While offering free full-day kindergarten is one of the Mehlville School District’s long-range goals, the Board of Education in the meantime has raised tuition for all-day kindergarten by nearly $200 per year.
Board members recently voted to raise the full-day kindergarten tuition to $2,200 per year from its current level of $2,006.
The 9.7-percent increase is effective for the 2009-2010 school year. The increase is expected to generate an estimated $57,000 of additional revenue in the 2009-2010 school year.
Besides increased all-day kindergarten tuition, Superintendent Terry Noble told board members that the administration this month would request a fee increase for early childhood enrollment.
“I think we need to move this (full-day kindergarten tuition) annually along with early childhood costs and fees as well,” Noble told the board in December. “In fact, we’ll be coming to you next month with a recommendation on early childhood.”

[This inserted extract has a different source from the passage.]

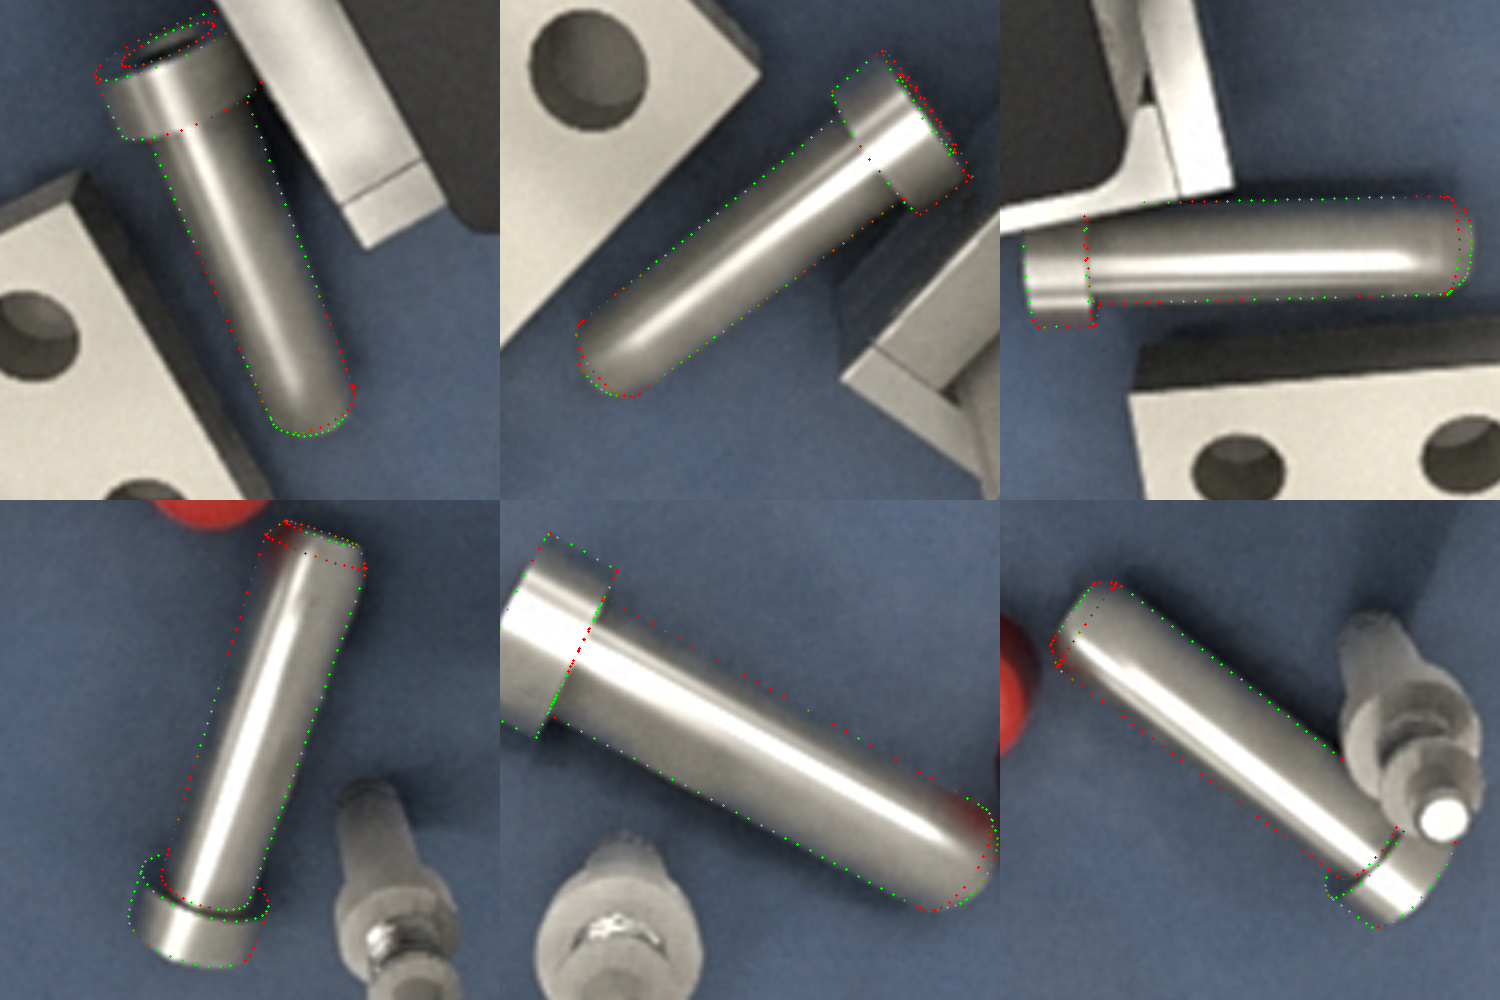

Chief Financial Officer Noel Knobloch said the district’s full-day kindergarten fees had been unchanged for the past three years.
Though Mehlville’s annual tuition for all-day kindergarten will climb in the next school year, district officials note that it will remain cheaper than other nearby districts’ fees for full-day kindergarten.
Annual full-day kindergarten fees are $3,600 in Kirkwood, $3,520 in Parkway, $3,500 in Webster Groves and $3,450 in Rockwood, according to Knobloch. Mehlville currently has an estimated 275 to 300 pupils enrolled in full-day kindergarten.
Knobloch said while he believes a tuition increase is needed, district officials are proud of the fact that Mehlville’s full-day kindergarten tuition is less than other districts.
“I think we’ve tried to keep ours as low as possible so that if you get them too high, you’ll have people not come because they can’t afford it either,” Knobloch said. “So it’s kind of a guessing game as to where your point of diminishing returns are …
“This doesn’t cover the cost. But it does help to bring some of it. So I think it’s just a policy that the board needs to tell us which direction we need to go. I think not upping it for three years in a row puts us in a negative situation, if you will. So I think if we take a look at it and did a little bit each year, we can at least get a little bit closer. I certainly wouldn’t recommend going as high as $3,500 or $3,600 because I think then you’d lose some of the people who couldn’t afford it. So you’re better off keeping it more affordable.”
Board President Tom Diehl reminded the board that during the district’s public-engagement program in 2007 and 2008, free full-day kindergarten was one of the community’s recommendations.
The district’s long-range plan formed through COMPASS — Charting the Oakville-Mehlville Path to Advance Successful Schools — shows that free all-day kindergarten is included in the first of four proposed funding phases of improvement.
“That would be an ultimate goal,” Knobloch said. “I know Fox, which is a neighboring district, does have full-day kindergarten at no cost.”